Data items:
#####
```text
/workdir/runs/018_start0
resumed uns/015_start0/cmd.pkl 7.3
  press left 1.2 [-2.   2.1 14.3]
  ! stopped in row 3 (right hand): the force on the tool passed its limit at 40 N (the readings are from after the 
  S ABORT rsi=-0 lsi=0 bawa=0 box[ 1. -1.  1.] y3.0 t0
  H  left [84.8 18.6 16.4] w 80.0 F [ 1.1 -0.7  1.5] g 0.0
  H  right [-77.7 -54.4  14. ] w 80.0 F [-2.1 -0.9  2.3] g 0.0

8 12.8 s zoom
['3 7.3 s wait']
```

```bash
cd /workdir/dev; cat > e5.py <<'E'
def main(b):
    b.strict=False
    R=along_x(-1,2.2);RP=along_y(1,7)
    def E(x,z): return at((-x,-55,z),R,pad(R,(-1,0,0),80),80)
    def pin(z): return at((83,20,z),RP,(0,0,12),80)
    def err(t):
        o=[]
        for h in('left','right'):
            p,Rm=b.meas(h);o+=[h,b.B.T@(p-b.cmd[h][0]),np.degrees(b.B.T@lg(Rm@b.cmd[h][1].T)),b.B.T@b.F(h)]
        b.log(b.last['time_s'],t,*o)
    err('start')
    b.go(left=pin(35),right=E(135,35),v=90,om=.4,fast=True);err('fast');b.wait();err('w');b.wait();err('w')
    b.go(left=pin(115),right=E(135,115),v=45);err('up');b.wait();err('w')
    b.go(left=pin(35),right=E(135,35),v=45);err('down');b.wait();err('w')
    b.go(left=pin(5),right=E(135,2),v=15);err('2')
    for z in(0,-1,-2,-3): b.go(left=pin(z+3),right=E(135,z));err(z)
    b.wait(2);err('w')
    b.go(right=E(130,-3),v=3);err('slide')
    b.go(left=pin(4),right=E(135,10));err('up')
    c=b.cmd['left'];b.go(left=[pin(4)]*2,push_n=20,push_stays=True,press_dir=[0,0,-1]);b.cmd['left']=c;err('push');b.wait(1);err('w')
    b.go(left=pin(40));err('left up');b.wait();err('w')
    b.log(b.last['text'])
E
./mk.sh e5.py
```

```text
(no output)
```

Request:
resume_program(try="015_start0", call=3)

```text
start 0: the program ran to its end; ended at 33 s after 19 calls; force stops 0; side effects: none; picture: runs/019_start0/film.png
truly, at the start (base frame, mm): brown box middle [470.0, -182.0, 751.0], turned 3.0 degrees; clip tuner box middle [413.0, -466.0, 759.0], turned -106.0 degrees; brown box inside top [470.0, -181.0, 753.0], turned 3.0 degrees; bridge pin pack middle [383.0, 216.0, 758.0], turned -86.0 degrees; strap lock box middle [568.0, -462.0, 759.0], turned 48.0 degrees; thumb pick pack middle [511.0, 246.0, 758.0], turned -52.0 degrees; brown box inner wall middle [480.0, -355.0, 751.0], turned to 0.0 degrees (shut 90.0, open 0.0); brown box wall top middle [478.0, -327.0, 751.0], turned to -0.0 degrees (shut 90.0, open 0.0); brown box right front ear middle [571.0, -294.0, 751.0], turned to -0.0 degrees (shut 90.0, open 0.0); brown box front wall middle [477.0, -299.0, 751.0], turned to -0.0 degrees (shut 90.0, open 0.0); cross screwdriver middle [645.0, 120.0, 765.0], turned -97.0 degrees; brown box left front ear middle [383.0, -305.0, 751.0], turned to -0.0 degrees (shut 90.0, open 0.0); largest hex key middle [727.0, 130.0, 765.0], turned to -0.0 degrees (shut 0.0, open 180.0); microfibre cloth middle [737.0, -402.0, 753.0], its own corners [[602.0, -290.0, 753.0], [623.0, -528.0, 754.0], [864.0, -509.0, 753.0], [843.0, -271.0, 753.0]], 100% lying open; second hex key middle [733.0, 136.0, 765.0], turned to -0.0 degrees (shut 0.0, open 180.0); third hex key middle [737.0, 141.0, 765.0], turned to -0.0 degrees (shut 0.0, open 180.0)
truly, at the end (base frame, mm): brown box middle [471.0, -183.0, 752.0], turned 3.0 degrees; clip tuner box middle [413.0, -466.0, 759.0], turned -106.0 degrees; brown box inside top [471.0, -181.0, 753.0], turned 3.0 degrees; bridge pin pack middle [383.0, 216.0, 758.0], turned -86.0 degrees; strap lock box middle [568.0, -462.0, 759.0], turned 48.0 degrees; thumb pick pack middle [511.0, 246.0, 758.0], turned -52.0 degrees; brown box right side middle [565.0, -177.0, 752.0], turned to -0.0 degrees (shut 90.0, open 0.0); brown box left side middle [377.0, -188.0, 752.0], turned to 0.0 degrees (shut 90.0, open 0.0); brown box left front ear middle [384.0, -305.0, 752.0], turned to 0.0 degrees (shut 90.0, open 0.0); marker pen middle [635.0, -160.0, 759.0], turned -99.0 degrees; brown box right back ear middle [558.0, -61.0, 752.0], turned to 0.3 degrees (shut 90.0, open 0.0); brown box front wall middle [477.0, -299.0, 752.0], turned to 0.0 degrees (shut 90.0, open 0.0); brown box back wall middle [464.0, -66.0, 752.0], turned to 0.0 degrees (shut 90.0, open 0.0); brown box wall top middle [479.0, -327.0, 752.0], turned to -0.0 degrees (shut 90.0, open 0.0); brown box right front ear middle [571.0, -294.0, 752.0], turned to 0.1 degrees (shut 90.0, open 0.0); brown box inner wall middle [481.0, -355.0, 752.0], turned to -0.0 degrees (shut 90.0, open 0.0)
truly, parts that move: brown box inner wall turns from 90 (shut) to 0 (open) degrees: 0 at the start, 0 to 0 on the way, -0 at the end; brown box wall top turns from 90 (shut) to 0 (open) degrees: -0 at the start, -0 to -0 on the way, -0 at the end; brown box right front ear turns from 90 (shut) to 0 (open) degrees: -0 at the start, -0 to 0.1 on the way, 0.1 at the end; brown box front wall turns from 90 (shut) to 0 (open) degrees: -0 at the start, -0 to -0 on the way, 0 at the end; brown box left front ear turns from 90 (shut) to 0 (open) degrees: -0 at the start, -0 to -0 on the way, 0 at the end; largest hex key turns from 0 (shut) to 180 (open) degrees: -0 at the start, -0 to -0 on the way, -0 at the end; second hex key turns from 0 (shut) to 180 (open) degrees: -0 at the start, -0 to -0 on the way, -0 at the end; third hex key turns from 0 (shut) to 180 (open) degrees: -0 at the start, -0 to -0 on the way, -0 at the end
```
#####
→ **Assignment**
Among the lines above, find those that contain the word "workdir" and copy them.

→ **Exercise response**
/workdir/runs/018_start0
cd /workdir/dev; cat > e5.py <<'E'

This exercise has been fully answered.